The outcome certainly fits that Raglan our “modern day ‘Prometheus Vinctus’”, was viewed by Nightingale and Bracebridge as an imprisoned lone genius whose efforts to improve the soldiers existence was resulting in tragedy, which is in many ways historically accurate, and gives the impression Raglan’s hands were tied in relation to his war effort. Well, when I say hands, I mean one hand because Raglan’s right arm was amputated whilst serving alongside Wellington at the Battle of Waterloo in June 1815. Digressing a moment, Raglan apparently demanded his arm be returned to him immediately after it was amputated, so he could retrieve a ring that his wife had given him which he wore on his right hand. That anecdote and his continued military service thereafter would suggest he was no wimp or coward, and he had a great deal of experience by the time he got to the Crimea. Officially Raglan apparently died suffering from ‘dysentery and depression’ just 10 days after the failed assault on Sevastopol.
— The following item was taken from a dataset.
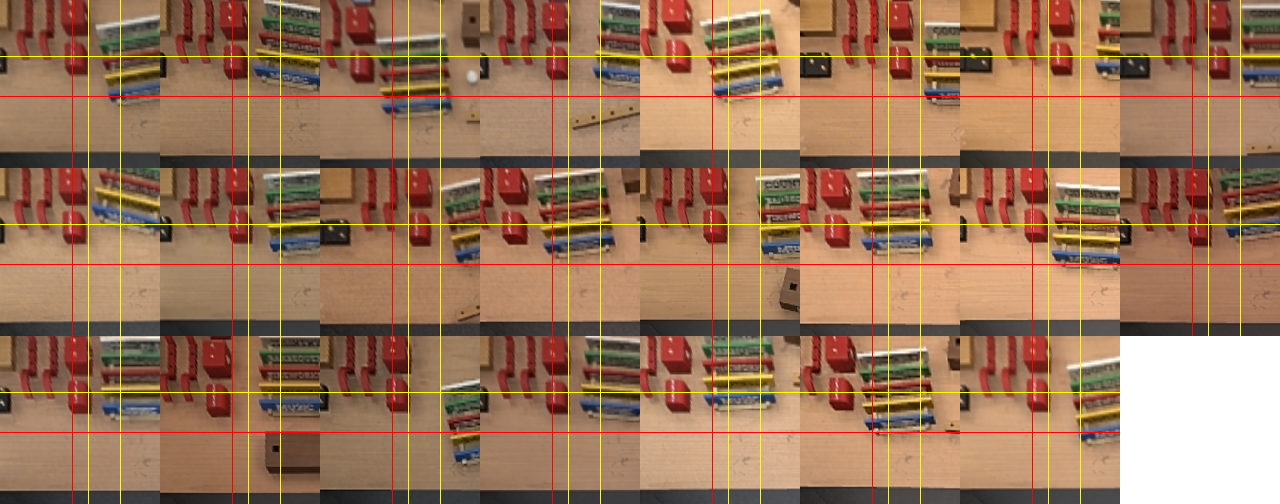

Whereas the fortunes of Florence Nightingale following her activities in the Crimea war, propelled her fame and notoriety to celestial heights, mainly down to her nursing and care of the sick and wounded at the Selimiye Barracks, Scutari, where more soldiers died of infection and poor sanitation than from injuries received directly from the war.
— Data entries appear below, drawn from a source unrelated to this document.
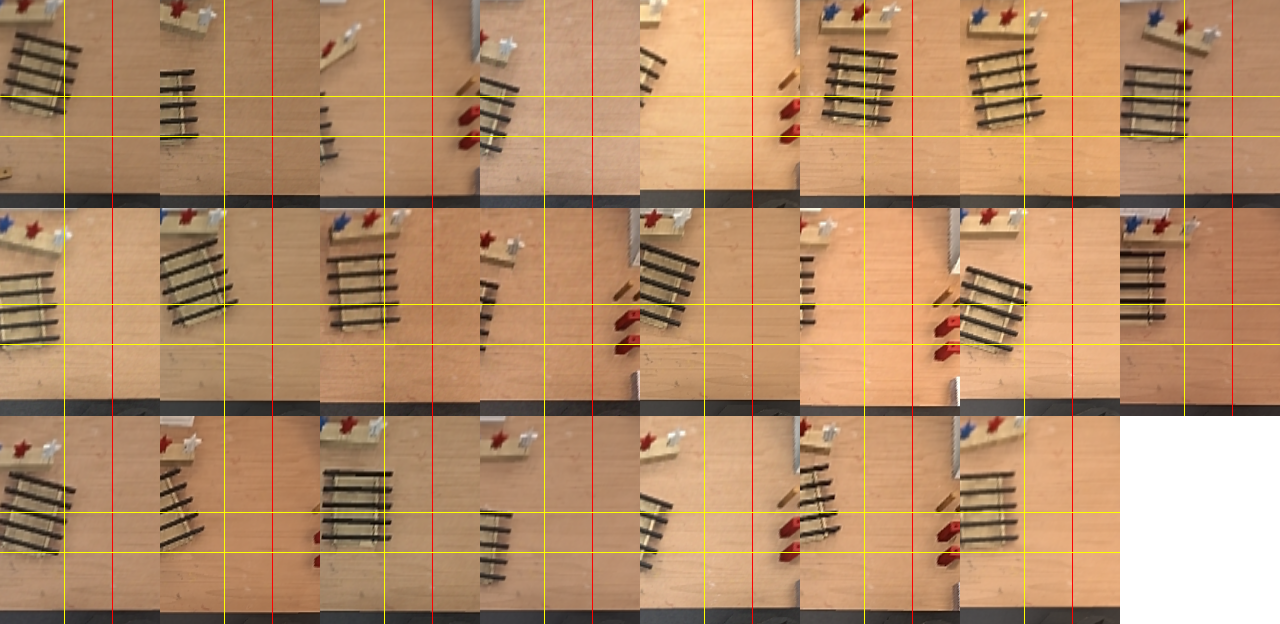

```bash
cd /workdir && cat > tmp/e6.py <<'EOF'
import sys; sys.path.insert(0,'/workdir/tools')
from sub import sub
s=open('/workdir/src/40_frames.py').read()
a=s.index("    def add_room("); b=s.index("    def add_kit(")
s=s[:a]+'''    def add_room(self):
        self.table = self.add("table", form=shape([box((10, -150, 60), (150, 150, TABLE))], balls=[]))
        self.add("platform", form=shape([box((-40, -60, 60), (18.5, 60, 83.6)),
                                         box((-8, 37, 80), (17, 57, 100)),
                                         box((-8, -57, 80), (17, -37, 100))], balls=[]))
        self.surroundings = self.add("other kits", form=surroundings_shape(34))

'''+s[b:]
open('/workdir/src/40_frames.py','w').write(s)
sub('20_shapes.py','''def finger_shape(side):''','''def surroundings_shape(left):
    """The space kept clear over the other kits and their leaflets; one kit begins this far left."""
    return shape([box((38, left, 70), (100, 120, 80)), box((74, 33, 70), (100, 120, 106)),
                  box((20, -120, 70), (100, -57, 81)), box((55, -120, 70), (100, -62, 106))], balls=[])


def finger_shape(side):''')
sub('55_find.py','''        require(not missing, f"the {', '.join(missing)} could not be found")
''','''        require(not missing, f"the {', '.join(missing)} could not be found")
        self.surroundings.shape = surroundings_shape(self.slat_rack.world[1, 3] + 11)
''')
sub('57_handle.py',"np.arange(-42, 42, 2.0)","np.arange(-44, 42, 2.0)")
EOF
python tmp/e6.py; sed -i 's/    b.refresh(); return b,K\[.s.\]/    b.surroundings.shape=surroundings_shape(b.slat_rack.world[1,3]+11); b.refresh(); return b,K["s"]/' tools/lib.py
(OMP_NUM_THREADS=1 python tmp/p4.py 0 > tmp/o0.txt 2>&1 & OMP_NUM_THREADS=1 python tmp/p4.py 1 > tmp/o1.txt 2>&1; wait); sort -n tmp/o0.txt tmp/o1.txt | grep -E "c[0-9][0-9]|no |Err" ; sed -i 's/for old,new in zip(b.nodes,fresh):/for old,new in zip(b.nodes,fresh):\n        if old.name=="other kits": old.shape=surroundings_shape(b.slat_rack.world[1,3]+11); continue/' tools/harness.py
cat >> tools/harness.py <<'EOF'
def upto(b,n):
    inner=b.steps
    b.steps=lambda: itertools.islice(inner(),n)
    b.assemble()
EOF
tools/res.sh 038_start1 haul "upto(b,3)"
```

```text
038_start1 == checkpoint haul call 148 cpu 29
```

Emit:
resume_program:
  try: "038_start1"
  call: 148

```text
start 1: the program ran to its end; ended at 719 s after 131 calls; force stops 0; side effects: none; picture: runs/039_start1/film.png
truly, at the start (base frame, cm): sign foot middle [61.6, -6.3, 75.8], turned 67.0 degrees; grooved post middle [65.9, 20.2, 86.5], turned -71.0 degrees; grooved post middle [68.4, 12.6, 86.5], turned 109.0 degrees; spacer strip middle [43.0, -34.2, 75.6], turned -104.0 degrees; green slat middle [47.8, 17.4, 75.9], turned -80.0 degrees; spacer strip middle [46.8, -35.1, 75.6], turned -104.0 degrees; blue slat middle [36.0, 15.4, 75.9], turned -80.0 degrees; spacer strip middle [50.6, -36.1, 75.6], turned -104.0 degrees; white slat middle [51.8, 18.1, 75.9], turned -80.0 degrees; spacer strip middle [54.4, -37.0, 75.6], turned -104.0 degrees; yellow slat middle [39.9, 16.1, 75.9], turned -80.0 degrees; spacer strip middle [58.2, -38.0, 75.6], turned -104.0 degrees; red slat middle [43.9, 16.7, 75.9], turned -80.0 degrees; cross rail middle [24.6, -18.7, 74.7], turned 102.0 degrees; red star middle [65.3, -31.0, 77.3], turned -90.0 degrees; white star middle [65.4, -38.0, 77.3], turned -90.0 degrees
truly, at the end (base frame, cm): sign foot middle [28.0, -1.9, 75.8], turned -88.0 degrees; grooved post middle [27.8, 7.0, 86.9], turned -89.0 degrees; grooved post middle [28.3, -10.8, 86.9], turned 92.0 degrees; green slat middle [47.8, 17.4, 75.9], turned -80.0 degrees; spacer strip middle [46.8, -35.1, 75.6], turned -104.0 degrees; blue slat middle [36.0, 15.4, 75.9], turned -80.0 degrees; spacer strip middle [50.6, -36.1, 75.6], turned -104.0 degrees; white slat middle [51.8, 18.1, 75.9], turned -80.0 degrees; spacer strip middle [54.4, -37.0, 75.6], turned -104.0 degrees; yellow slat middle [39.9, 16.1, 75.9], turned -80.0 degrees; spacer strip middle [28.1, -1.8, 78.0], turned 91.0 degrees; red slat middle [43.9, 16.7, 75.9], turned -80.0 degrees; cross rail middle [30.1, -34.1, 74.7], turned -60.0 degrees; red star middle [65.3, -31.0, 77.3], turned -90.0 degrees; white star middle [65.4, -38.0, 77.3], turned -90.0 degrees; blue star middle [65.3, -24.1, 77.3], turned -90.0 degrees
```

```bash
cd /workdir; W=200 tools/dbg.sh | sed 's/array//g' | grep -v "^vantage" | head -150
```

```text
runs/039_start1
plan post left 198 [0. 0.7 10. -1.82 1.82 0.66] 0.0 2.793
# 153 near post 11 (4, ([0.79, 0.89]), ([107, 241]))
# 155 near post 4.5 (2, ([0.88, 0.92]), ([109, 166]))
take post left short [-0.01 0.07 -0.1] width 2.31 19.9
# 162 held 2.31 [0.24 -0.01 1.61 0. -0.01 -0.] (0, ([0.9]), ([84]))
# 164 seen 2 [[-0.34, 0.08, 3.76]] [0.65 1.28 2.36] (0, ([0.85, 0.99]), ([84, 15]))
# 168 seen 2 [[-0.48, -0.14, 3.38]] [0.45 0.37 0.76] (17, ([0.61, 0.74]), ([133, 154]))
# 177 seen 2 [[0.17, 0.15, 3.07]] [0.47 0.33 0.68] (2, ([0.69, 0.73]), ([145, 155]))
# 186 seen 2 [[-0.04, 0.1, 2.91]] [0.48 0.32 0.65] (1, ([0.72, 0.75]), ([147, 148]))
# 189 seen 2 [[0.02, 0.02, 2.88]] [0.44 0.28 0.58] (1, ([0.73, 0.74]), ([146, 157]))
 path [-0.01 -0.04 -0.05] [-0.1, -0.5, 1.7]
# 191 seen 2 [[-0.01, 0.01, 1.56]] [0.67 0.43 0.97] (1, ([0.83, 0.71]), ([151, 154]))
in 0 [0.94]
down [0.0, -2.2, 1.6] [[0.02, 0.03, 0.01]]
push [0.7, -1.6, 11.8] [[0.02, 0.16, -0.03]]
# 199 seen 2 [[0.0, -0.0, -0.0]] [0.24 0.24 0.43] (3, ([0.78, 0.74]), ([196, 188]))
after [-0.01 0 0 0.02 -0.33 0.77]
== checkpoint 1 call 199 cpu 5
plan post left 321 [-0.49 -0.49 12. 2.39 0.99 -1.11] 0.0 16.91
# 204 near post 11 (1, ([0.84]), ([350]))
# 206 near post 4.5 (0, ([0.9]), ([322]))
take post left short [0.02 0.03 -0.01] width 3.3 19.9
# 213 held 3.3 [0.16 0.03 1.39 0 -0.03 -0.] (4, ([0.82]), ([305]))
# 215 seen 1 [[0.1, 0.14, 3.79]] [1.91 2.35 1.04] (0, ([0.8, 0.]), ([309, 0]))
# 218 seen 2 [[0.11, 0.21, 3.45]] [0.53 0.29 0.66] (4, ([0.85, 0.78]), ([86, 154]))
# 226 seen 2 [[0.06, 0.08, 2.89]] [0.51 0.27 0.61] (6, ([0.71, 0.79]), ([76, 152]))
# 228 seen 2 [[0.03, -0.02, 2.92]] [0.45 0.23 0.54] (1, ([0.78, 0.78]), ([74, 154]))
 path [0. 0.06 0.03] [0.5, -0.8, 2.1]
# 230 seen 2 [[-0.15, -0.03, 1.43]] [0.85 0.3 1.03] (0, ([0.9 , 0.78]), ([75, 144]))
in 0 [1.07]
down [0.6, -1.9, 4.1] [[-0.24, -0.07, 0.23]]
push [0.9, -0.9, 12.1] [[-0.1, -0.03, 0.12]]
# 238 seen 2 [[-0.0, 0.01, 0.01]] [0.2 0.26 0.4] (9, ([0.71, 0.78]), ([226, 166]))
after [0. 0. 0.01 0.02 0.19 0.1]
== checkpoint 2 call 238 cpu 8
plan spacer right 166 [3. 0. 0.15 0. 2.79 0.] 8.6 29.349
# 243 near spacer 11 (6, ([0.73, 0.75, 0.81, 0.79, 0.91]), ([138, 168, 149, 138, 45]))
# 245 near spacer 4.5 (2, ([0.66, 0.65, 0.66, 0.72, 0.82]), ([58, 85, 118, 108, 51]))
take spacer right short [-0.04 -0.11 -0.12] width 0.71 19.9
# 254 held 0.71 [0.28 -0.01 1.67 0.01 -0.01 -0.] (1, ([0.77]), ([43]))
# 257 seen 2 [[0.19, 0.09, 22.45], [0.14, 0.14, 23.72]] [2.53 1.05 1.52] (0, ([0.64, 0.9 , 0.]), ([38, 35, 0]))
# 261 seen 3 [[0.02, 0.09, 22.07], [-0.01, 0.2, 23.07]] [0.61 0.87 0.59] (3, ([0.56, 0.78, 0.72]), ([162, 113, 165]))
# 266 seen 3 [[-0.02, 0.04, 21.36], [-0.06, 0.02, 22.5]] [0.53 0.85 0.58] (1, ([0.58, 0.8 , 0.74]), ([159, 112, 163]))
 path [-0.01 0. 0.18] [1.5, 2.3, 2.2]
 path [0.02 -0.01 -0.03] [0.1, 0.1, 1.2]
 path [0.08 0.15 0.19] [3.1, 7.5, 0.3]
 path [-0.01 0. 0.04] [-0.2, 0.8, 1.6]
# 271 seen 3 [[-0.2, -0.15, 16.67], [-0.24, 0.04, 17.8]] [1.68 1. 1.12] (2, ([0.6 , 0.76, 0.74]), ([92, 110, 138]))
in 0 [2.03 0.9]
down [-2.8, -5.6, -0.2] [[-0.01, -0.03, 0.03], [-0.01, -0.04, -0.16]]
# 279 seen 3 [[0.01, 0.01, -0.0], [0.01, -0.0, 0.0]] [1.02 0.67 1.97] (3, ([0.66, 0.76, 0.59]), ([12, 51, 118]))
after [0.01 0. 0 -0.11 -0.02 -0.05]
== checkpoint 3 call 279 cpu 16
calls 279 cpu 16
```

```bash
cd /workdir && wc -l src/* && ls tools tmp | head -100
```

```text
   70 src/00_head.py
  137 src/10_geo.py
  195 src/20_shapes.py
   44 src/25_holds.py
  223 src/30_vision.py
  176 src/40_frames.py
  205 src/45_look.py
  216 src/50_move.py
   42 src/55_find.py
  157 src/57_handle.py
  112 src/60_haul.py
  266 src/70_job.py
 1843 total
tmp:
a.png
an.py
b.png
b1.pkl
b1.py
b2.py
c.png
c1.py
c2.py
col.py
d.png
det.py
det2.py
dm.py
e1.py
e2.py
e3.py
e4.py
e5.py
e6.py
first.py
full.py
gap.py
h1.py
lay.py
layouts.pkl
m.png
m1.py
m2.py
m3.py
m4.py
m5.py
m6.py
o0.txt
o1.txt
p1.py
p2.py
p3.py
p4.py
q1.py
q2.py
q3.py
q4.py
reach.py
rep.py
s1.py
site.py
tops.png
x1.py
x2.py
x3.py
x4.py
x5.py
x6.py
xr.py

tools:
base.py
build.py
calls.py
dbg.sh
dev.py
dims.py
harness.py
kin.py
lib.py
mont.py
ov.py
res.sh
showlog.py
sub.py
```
In fact, Nightingale became an icon of Victorian culture following her involvement in that war which seemed to not only kill Raglan but destroy his reputation. Nightingales legendary night time rounds of the wounded soldiers with her candle earned her the name “The Lady with the Lamp” and others called her an ‘Angel of Mercy’.  Raglan on the other hand was ridiculed and his reputation became a bad odour. Ironically Raglan suffered pretty much the same fate as most of the troops who passed away in the care of Nightingale – dysentery and the appalling conditions enough to depress even the toughest of soldiers. The official figures confirm the reality, because of the 40,462 British casualties a modest 2,755 were killed in action, and 1,847 died of their wounds, whereas a fetored 17,580 died of disease, with 18,280 recorded as wounded. Unlike the soldiers Nightingale sought to help and who gained her sympathy, Raglan didn’t seem to receive much for his efforts, and whether his decision making made things worse, or he could do nothing given the state of his men by June 1855, I guess we’ll never know for sure. But this letter is an important piece of historical detail which shines a different light on events and the characters involved. Mind you, it’s only a candle light, which for some in the Crimea War was enough to elevate one person to angelic proportions, for others I suspect like Raglan, it did little to brighten up their mood or take away the foul smell of war.  Ultimately, like Prometheus, Raglan’s fate seemed to be very much in the hands of the gods, or as our correspondent points out, just a tragedy waiting to happen.